A subtly sweet fruit with a gentle texture, there is something delicate and special about pears especially if we have been used to associating fall with apples. Reaching for pears instead as we make our cozy desserts of the season brings a different flavor that suits changing up the components to complement one another rather than compete.
A classic French dessert is a Tarte Tatin, and while we often associate this dish with apples, why not make it with pears! And! With a red wine sauce while we’re at it ☺️. Essentially, what we are doing today is poaching pears in a red wine of our choosing so that the flavor is to our preference (as the wine will reduce and intensify in flavor) and letting the pears baste in that flavor adding to a delicious bite each and every time. Add a sweet pastry, and well you just can’t go wrong.
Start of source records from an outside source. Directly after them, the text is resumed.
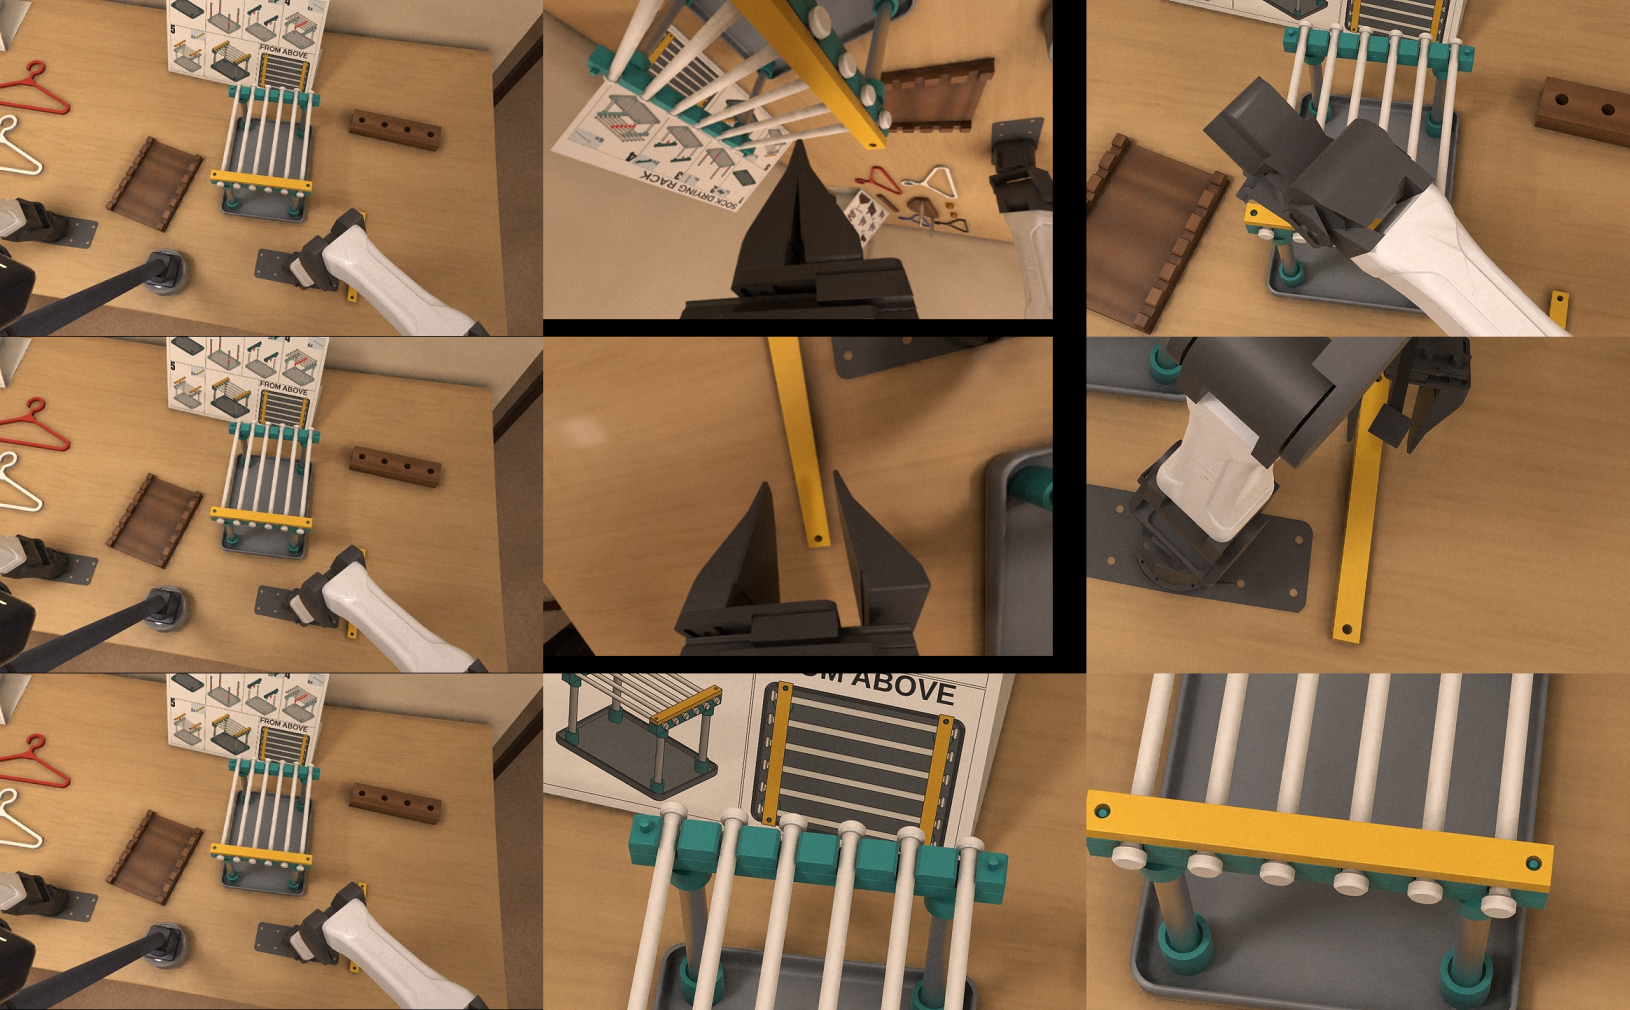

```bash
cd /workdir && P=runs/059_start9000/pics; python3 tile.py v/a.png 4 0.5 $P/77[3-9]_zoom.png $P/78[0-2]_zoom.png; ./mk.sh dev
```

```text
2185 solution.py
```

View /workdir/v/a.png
Now you will see I am smiling throughout this episode and in the shots captured here, and for good reason as you need a sense of humor when it comes to Tarte Tatins because when baking and cooking with caramel, things can get a little sticky. And sometimes, often in my case if I am being honest, the finished look after flipping the dish isn’t perfect. However, as I will share in the concluding segments of today’s episode, just because a dish doesn’t look beautiful or as you might have hoped, doesn’t mean it’s not delicious, and that is most definitely the case with Tarte Tatin aux Poires in red wine sauce.
We will add a bit of cinnamon for a subtle warm spice, a dash of pear liqueur, and to ensure the wine complements beautifully, we will select a dependably delicious French varietal. Bien sûr !
Do join me and discover how imperfection doesn”t need to get in the way of making a delicious dish nor having a wonderfully and successful time in the kitchen. After all, humility is a worthwhile quality and that includes when we step into the kitchen and then share our creations. ☺️
Now to the episode!
Links shared during the episode:
- Filt net bags from Normandy
- Mauviel copper tarte tatin mold with ears (various sizes)
~Cook & Share! I would love to share your Simply Luxurious Kitchen inspired experiences from your kitchen. Tag me on Instagram with @thesimplyluxuriouslife #tslkitchen (or directly tag @tsllcookingshow) and your post could appear on my Instagram feed as well as on a future Show Notes post (see readers’ pics below). Many readers have already shared their meals inspired by recipes from TSLKitchen. Check out TSLL’s IG Story Highlights – titled, Viewers’ Recipes. Below are a few readers that have shared recipes and pics that caught their eye (and tastebuds ?) since last season concluded. Thank you to everyone who has shared!
Digital Cookbooks for Each Season of the Show are available (and they are free to everyone!). If you are looking for all of the recipes for each previous season in one easy to find place without having to click through each episode for each season, I now have available a Digital Cookbook for Seasons 1, 2, 3, 4, 5 & 6. Download here. Season 7’s cookbook will be available at the end of this season (end of October).
Tarte Tatin aux Poires (and red wine sauce)
Ingredients
Tart Ingredients
- 14 oz puff pastry (pre-purchased), or make your own sweet tart pastry (ingredients included below)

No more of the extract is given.